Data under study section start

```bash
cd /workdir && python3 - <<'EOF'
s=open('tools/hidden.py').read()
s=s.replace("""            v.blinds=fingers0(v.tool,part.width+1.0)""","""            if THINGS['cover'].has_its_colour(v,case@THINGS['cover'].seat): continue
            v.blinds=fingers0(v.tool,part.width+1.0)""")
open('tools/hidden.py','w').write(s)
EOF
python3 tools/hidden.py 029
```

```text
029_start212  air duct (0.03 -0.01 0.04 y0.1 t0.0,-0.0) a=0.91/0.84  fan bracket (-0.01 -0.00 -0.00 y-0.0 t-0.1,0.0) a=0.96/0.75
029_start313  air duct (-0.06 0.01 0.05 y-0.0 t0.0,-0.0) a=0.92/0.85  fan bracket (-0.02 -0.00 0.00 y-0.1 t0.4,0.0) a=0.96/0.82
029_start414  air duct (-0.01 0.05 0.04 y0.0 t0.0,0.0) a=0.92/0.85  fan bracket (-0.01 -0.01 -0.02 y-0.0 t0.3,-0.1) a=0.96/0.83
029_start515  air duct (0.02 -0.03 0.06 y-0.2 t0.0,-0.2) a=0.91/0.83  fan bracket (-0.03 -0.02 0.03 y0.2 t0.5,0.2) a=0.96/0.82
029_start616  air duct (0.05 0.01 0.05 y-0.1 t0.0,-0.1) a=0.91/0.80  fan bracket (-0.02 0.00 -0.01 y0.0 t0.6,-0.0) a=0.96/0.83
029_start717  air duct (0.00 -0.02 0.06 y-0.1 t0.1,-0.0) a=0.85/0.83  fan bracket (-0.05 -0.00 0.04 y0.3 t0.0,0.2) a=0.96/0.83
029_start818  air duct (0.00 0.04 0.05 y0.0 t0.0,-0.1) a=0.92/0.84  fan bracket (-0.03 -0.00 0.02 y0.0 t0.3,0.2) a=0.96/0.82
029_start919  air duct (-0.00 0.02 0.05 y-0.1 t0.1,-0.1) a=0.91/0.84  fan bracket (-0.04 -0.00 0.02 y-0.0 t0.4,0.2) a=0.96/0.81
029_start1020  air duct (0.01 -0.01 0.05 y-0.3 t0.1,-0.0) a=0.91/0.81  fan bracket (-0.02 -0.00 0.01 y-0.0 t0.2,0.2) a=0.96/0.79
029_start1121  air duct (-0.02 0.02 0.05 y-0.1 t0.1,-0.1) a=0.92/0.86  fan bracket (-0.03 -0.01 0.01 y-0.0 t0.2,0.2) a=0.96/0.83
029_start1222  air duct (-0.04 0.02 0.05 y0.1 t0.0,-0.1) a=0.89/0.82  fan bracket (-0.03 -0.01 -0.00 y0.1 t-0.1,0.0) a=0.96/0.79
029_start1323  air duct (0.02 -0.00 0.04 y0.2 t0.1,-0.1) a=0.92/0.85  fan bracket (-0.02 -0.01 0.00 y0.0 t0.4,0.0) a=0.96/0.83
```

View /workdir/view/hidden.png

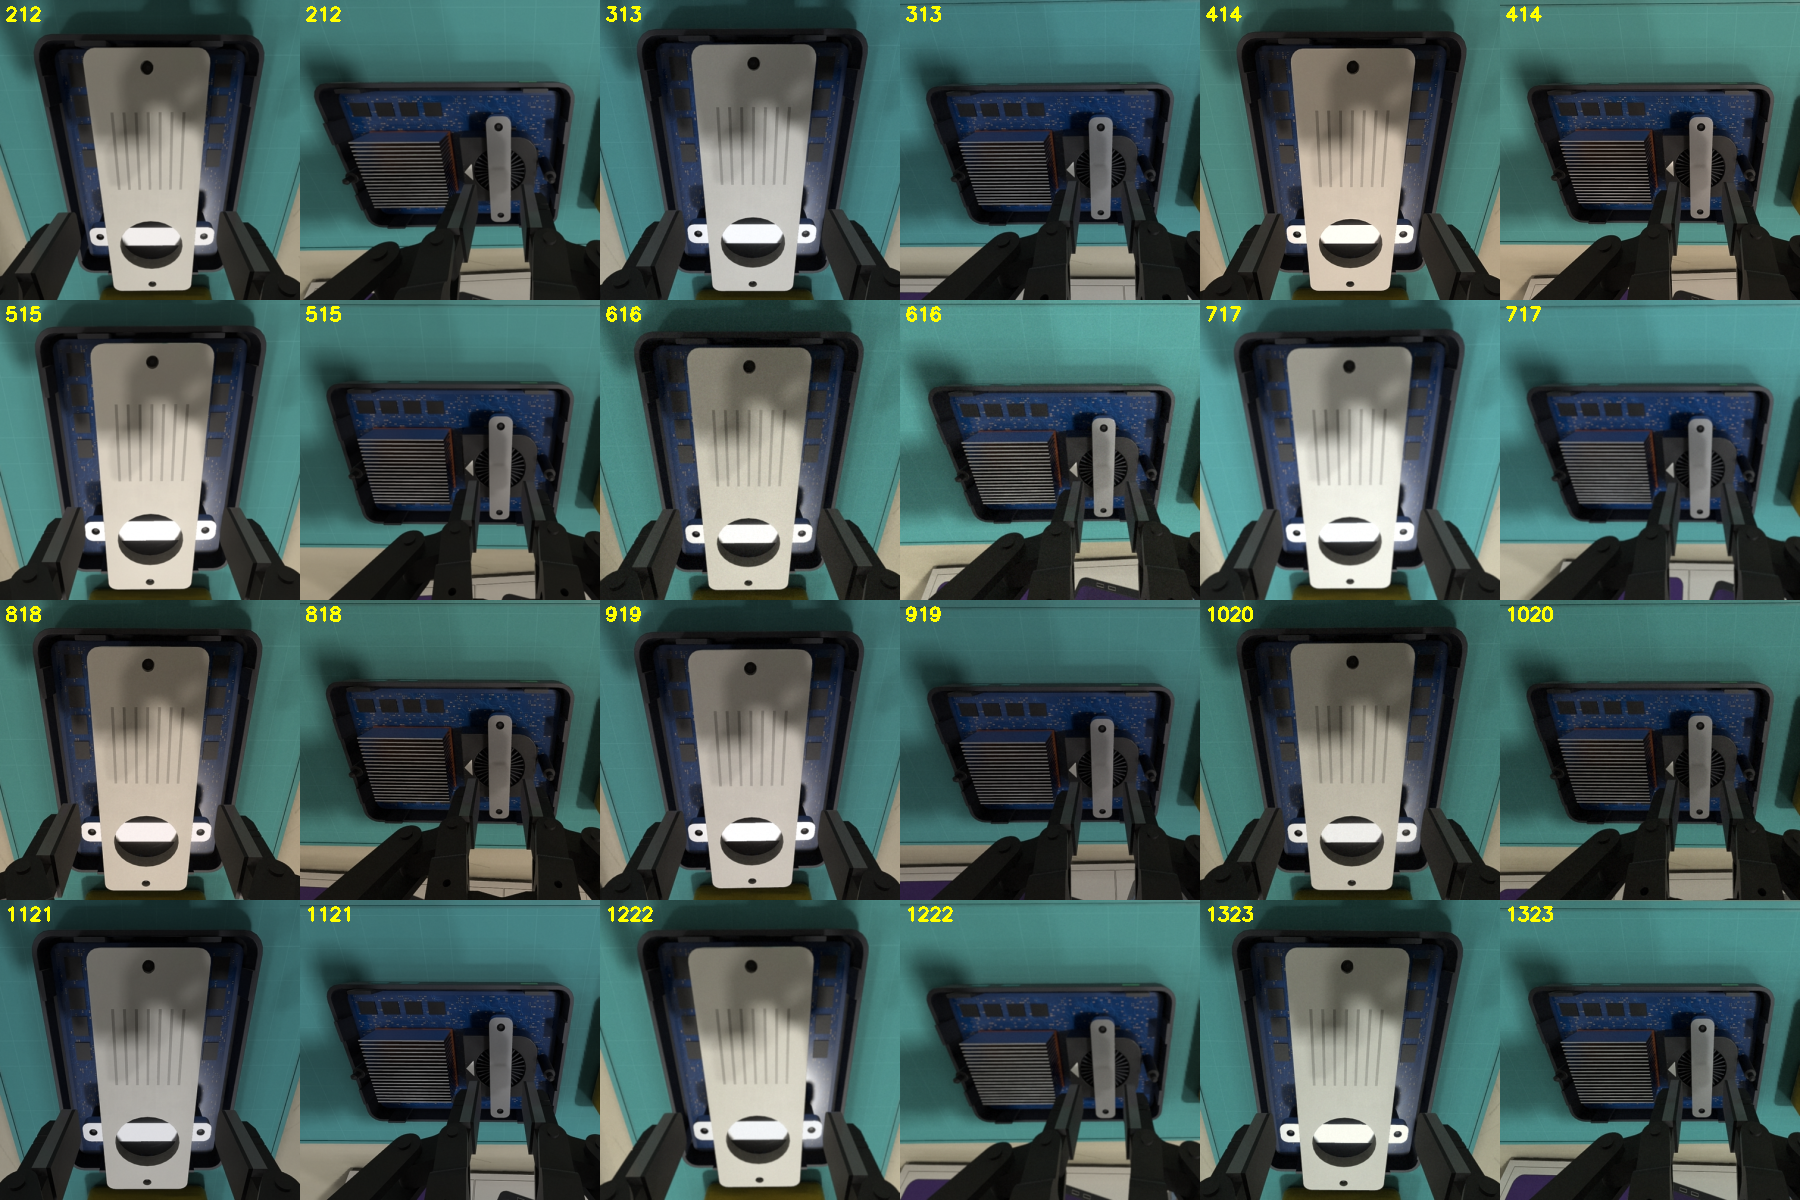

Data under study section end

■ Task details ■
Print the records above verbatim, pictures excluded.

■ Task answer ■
```bash
cd /workdir && python3 - <<'EOF'
s=open('tools/hidden.py').read()
s=s.replace("""            v.blinds=fingers0(v.tool,part.width+1.0)""","""            if THINGS['cover'].has_its_colour(v,case@THINGS['cover'].seat): continue
            v.blinds=fingers0(v.tool,part.width+1.0)""")
open('tools/hidden.py','w').write(s)
EOF
python3 tools/hidden.py 029
```

```text
029_start212  air duct (0.03 -0.01 0.04 y0.1 t0.0,-0.0) a=0.91/0.84  fan bracket (-0.01 -0.00 -0.00 y-0.0 t-0.1,0.0) a=0.96/0.75
029_start313  air duct (-0.06 0.01 0.05 y-0.0 t0.0,-0.0) a=0.92/0.85  fan bracket (-0.02 -0.00 0.00 y-0.1 t0.4,0.0) a=0.96/0.82
029_start414  air duct (-0.01 0.05 0.04 y0.0 t0.0,0.0) a=0.92/0.85  fan bracket (-0.01 -0.01 -0.02 y-0.0 t0.3,-0.1) a=0.96/0.83
029_start515  air duct (0.02 -0.03 0.06 y-0.2 t0.0,-0.2) a=0.91/0.83  fan bracket (-0.03 -0.02 0.03 y0.2 t0.5,0.2) a=0.96/0.82
029_start616  air duct (0.05 0.01 0.05 y-0.1 t0.0,-0.1) a=0.91/0.80  fan bracket (-0.02 0.00 -0.01 y0.0 t0.6,-0.0) a=0.96/0.83
029_start717  air duct (0.00 -0.02 0.06 y-0.1 t0.1,-0.0) a=0.85/0.83  fan bracket (-0.05 -0.00 0.04 y0.3 t0.0,0.2) a=0.96/0.83
029_start818  air duct (0.00 0.04 0.05 y0.0 t0.0,-0.1) a=0.92/0.84  fan bracket (-0.03 -0.00 0.02 y0.0 t0.3,0.2) a=0.96/0.82
029_start919  air duct (-0.00 0.02 0.05 y-0.1 t0.1,-0.1) a=0.91/0.84  fan bracket (-0.04 -0.00 0.02 y-0.0 t0.4,0.2) a=0.96/0.81
029_start1020  air duct (0.01 -0.01 0.05 y-0.3 t0.1,-0.0) a=0.91/0.81  fan bracket (-0.02 -0.00 0.01 y-0.0 t0.2,0.2) a=0.96/0.79
029_start1121  air duct (-0.02 0.02 0.05 y-0.1 t0.1,-0.1) a=0.92/0.86  fan bracket (-0.03 -0.01 0.01 y-0.0 t0.2,0.2) a=0.96/0.83
029_start1222  air duct (-0.04 0.02 0.05 y0.1 t0.0,-0.1) a=0.89/0.82  fan bracket (-0.03 -0.01 -0.00 y0.1 t-0.1,0.0) a=0.96/0.79
029_start1323  air duct (0.02 -0.00 0.04 y0.2 t0.1,-0.1) a=0.92/0.85  fan bracket (-0.02 -0.01 0.00 y0.0 t0.4,0.0) a=0.96/0.83
```

View /workdir/view/hidden.png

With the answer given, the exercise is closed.